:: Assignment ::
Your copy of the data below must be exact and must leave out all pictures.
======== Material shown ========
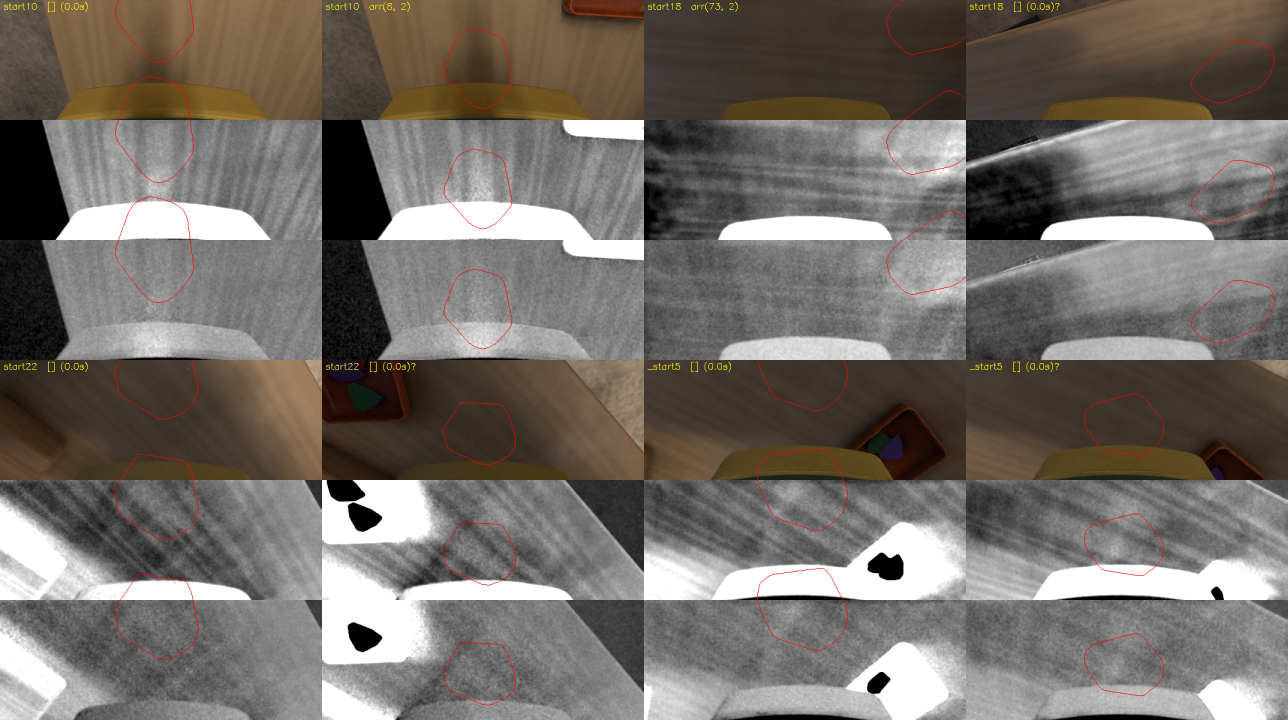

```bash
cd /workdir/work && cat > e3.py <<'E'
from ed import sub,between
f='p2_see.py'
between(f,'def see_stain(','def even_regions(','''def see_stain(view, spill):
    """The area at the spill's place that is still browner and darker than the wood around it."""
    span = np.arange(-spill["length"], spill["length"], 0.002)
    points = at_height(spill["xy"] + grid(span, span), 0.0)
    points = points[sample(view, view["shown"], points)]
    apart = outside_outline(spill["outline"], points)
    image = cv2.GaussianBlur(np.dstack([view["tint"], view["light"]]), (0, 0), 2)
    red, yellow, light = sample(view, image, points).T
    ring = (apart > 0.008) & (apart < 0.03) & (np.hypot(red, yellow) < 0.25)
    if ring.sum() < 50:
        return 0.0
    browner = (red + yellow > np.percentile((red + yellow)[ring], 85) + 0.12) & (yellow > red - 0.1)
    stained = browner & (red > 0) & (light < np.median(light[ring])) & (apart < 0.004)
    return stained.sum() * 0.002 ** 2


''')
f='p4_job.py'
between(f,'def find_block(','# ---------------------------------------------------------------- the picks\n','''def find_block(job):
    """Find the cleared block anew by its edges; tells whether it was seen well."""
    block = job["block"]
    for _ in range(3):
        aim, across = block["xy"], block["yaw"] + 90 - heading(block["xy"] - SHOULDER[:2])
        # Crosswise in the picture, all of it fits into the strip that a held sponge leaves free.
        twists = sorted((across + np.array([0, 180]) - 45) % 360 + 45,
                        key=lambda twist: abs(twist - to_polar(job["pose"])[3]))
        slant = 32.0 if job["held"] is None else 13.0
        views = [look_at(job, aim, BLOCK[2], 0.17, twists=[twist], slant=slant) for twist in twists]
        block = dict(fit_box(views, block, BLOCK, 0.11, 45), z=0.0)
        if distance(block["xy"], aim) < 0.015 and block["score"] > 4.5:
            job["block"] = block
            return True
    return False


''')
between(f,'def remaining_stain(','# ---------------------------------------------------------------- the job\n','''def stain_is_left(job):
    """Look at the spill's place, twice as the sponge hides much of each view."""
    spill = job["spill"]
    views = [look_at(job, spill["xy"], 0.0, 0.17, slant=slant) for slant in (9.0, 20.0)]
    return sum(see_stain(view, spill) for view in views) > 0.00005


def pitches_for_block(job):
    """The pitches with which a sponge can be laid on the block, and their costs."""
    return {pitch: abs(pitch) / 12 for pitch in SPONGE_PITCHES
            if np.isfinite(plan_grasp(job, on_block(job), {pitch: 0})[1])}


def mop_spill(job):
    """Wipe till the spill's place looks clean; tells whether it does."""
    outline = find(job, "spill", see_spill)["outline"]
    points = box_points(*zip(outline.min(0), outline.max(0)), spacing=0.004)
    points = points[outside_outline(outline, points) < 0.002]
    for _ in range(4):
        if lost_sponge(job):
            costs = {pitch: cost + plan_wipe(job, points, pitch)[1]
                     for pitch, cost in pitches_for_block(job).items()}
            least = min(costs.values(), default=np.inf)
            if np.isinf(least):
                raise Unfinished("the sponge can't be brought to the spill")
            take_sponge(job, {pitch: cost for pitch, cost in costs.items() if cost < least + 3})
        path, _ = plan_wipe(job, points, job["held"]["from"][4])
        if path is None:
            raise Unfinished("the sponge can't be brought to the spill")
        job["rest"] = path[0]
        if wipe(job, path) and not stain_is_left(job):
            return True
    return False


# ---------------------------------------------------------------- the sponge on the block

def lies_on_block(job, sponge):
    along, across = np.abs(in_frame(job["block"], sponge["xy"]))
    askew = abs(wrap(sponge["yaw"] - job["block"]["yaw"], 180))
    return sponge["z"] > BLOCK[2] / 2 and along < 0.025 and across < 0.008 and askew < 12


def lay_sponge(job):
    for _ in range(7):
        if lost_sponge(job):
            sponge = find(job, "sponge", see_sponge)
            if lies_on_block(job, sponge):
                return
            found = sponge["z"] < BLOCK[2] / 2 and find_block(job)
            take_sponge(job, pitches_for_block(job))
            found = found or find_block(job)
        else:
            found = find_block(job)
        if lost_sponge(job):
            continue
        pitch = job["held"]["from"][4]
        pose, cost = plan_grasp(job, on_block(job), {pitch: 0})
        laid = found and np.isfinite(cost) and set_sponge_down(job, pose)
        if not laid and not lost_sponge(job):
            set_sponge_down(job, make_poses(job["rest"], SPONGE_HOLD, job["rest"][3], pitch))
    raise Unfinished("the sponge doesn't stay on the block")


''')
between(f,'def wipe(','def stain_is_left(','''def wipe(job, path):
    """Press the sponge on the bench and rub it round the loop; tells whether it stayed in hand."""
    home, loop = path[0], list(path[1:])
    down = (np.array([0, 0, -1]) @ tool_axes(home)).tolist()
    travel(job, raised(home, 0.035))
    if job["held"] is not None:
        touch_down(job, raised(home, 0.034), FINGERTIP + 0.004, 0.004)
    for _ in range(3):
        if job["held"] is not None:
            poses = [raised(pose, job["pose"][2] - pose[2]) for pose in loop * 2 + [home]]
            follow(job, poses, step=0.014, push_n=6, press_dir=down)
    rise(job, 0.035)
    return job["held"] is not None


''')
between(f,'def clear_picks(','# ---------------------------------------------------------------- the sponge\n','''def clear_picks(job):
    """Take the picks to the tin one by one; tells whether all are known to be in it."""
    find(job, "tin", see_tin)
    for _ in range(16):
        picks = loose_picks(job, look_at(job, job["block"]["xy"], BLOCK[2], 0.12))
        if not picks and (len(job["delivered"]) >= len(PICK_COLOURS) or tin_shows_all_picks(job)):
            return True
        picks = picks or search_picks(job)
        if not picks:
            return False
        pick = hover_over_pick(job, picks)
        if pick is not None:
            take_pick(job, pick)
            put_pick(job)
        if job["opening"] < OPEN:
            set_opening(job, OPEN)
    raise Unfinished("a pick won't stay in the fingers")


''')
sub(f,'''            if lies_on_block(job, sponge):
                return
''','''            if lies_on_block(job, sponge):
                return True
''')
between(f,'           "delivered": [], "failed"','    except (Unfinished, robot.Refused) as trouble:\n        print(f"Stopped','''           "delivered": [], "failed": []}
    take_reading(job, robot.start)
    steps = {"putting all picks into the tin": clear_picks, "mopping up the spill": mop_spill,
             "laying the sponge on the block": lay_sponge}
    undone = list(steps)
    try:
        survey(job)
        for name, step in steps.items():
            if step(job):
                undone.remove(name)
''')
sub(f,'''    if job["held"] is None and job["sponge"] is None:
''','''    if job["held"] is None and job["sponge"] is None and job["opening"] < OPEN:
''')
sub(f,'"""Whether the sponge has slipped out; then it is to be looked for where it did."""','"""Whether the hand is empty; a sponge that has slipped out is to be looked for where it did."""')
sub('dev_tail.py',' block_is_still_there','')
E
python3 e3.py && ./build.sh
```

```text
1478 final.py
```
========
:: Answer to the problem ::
```bash
cd /workdir/work && cat > e3.py <<'E'
from ed import sub,between
f='p2_see.py'
between(f,'def see_stain(','def even_regions(','''def see_stain(view, spill):
    """The area at the spill's place that is still browner and darker than the wood around it."""
    span = np.arange(-spill["length"], spill["length"], 0.002)
    points = at_height(spill["xy"] + grid(span, span), 0.0)
    points = points[sample(view, view["shown"], points)]
    apart = outside_outline(spill["outline"], points)
    image = cv2.GaussianBlur(np.dstack([view["tint"], view["light"]]), (0, 0), 2)
    red, yellow, light = sample(view, image, points).T
    ring = (apart > 0.008) & (apart < 0.03) & (np.hypot(red, yellow) < 0.25)
    if ring.sum() < 50:
        return 0.0
    browner = (red + yellow > np.percentile((red + yellow)[ring], 85) + 0.12) & (yellow > red - 0.1)
    stained = browner & (red > 0) & (light < np.median(light[ring])) & (apart < 0.004)
    return stained.sum() * 0.002 ** 2


''')
f='p4_job.py'
between(f,'def find_block(','# ---------------------------------------------------------------- the picks\n','''def find_block(job):
    """Find the cleared block anew by its edges; tells whether it was seen well."""
    block = job["block"]
    for _ in range(3):
        aim, across = block["xy"], block["yaw"] + 90 - heading(block["xy"] - SHOULDER[:2])
        # Crosswise in the picture, all of it fits into the strip that a held sponge leaves free.
        twists = sorted((across + np.array([0, 180]) - 45) % 360 + 45,
                        key=lambda twist: abs(twist - to_polar(job["pose"])[3]))
        slant = 32.0 if job["held"] is None else 13.0
        views = [look_at(job, aim, BLOCK[2], 0.17, twists=[twist], slant=slant) for twist in twists]
        block = dict(fit_box(views, block, BLOCK, 0.11, 45), z=0.0)
        if distance(block["xy"], aim) < 0.015 and block["score"] > 4.5:
            job["block"] = block
            return True
    return False


''')
between(f,'def remaining_stain(','# ---------------------------------------------------------------- the job\n','''def stain_is_left(job):
    """Look at the spill's place, twice as the sponge hides much of each view."""
    spill = job["spill"]
    views = [look_at(job, spill["xy"], 0.0, 0.17, slant=slant) for slant in (9.0, 20.0)]
    return sum(see_stain(view, spill) for view in views) > 0.00005


def pitches_for_block(job):
    """The pitches with which a sponge can be laid on the block, and their costs."""
    return {pitch: abs(pitch) / 12 for pitch in SPONGE_PITCHES
            if np.isfinite(plan_grasp(job, on_block(job), {pitch: 0})[1])}


def mop_spill(job):
    """Wipe till the spill's place looks clean; tells whether it does."""
    outline = find(job, "spill", see_spill)["outline"]
    points = box_points(*zip(outline.min(0), outline.max(0)), spacing=0.004)
    points = points[outside_outline(outline, points) < 0.002]
    for _ in range(4):
        if lost_sponge(job):
            costs = {pitch: cost + plan_wipe(job, points, pitch)[1]
                     for pitch, cost in pitches_for_block(job).items()}
            least = min(costs.values(), default=np.inf)
            if np.isinf(least):
                raise Unfinished("the sponge can't be brought to the spill")
            take_sponge(job, {pitch: cost for pitch, cost in costs.items() if cost < least + 3})
        path, _ = plan_wipe(job, points, job["held"]["from"][4])
        if path is None:
            raise Unfinished("the sponge can't be brought to the spill")
        job["rest"] = path[0]
        if wipe(job, path) and not stain_is_left(job):
            return True
    return False


# ---------------------------------------------------------------- the sponge on the block

def lies_on_block(job, sponge):
    along, across = np.abs(in_frame(job["block"], sponge["xy"]))
    askew = abs(wrap(sponge["yaw"] - job["block"]["yaw"], 180))
    return sponge["z"] > BLOCK[2] / 2 and along < 0.025 and across < 0.008 and askew < 12


def lay_sponge(job):
    for _ in range(7):
        if lost_sponge(job):
            sponge = find(job, "sponge", see_sponge)
            if lies_on_block(job, sponge):
                return
            found = sponge["z"] < BLOCK[2] / 2 and find_block(job)
            take_sponge(job, pitches_for_block(job))
            found = found or find_block(job)
        else:
            found = find_block(job)
        if lost_sponge(job):
            continue
        pitch = job["held"]["from"][4]
        pose, cost = plan_grasp(job, on_block(job), {pitch: 0})
        laid = found and np.isfinite(cost) and set_sponge_down(job, pose)
        if not laid and not lost_sponge(job):
            set_sponge_down(job, make_poses(job["rest"], SPONGE_HOLD, job["rest"][3], pitch))
    raise Unfinished("the sponge doesn't stay on the block")


''')
between(f,'def wipe(','def stain_is_left(','''def wipe(job, path):
    """Press the sponge on the bench and rub it round the loop; tells whether it stayed in hand."""
    home, loop = path[0], list(path[1:])
    down = (np.array([0, 0, -1]) @ tool_axes(home)).tolist()
    travel(job, raised(home, 0.035))
    if job["held"] is not None:
        touch_down(job, raised(home, 0.034), FINGERTIP + 0.004, 0.004)
    for _ in range(3):
        if job["held"] is not None:
            poses = [raised(pose, job["pose"][2] - pose[2]) for pose in loop * 2 + [home]]
            follow(job, poses, step=0.014, push_n=6, press_dir=down)
    rise(job, 0.035)
    return job["held"] is not None


''')
between(f,'def clear_picks(','# ---------------------------------------------------------------- the sponge\n','''def clear_picks(job):
    """Take the picks to the tin one by one; tells whether all are known to be in it."""
    find(job, "tin", see_tin)
    for _ in range(16):
        picks = loose_picks(job, look_at(job, job["block"]["xy"], BLOCK[2], 0.12))
        if not picks and (len(job["delivered"]) >= len(PICK_COLOURS) or tin_shows_all_picks(job)):
            return True
        picks = picks or search_picks(job)
        if not picks:
            return False
        pick = hover_over_pick(job, picks)
        if pick is not None:
            take_pick(job, pick)
            put_pick(job)
        if job["opening"] < OPEN:
            set_opening(job, OPEN)
    raise Unfinished("a pick won't stay in the fingers")


''')
sub(f,'''            if lies_on_block(job, sponge):
                return
''','''            if lies_on_block(job, sponge):
                return True
''')
between(f,'           "delivered": [], "failed"','    except (Unfinished, robot.Refused) as trouble:\n        print(f"Stopped','''           "delivered": [], "failed": []}
    take_reading(job, robot.start)
    steps = {"putting all picks into the tin": clear_picks, "mopping up the spill": mop_spill,
             "laying the sponge on the block": lay_sponge}
    undone = list(steps)
    try:
        survey(job)
        for name, step in steps.items():
            if step(job):
                undone.remove(name)
''')
sub(f,'''    if job["held"] is None and job["sponge"] is None:
''','''    if job["held"] is None and job["sponge"] is None and job["opening"] < OPEN:
''')
sub(f,'"""Whether the sponge has slipped out; then it is to be looked for where it did."""','"""Whether the hand is empty; a sponge that has slipped out is to be looked for where it did."""')
sub('dev_tail.py',' block_is_still_there','')
E
python3 e3.py && ./build.sh
```

```text
1478 final.py
```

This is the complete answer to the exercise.